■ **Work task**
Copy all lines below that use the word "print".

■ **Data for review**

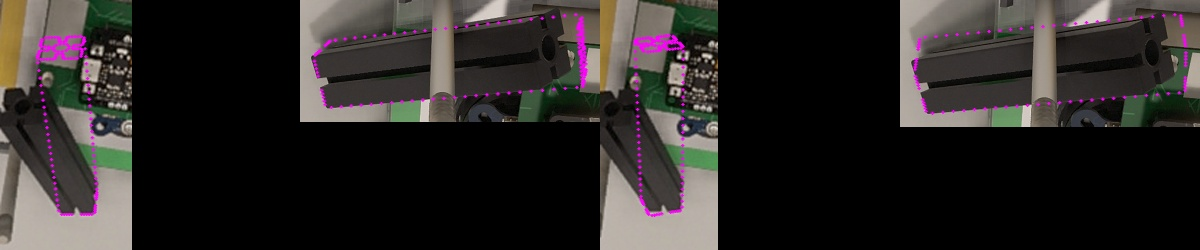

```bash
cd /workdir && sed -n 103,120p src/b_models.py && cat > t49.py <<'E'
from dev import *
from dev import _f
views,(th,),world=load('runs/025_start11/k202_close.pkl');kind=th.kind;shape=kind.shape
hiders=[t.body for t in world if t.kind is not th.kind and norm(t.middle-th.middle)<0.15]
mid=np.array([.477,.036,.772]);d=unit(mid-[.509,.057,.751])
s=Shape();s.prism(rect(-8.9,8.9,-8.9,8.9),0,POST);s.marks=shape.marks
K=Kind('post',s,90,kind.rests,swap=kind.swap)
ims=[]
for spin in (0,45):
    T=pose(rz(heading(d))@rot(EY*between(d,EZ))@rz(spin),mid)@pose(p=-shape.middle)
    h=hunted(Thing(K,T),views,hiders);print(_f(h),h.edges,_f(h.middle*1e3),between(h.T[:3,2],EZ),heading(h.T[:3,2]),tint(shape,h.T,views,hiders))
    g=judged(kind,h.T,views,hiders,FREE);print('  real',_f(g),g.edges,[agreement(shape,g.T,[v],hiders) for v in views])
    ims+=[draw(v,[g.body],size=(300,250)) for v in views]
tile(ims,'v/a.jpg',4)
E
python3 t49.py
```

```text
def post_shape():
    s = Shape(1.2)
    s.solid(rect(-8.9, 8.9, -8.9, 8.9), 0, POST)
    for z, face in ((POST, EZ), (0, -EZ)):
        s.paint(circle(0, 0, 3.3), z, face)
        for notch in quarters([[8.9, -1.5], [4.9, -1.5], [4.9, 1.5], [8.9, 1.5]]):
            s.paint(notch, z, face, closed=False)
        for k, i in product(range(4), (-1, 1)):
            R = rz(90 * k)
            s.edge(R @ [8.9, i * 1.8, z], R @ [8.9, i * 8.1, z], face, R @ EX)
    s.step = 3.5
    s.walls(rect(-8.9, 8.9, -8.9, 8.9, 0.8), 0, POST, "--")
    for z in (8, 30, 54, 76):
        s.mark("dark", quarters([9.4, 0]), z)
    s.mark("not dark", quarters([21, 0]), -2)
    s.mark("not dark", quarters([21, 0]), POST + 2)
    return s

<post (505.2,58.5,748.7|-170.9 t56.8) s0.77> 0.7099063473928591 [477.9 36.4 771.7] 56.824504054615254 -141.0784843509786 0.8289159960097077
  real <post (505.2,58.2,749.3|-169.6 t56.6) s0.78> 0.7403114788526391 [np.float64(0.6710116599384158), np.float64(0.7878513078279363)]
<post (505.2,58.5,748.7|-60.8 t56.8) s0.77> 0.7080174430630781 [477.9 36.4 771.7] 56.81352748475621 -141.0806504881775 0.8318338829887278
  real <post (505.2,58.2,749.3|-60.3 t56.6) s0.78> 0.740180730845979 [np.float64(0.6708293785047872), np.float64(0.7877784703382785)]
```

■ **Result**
    h=hunted(Thing(K,T),views,hiders);print(_f(h),h.edges,_f(h.middle*1e3),between(h.T[:3,2],EZ),heading(h.T[:3,2]),tint(shape,h.T,views,hiders))
    g=judged(kind,h.T,views,hiders,FREE);print('  real',_f(g),g.edges,[agreement(shape,g.T,[v],hiders) for v in views])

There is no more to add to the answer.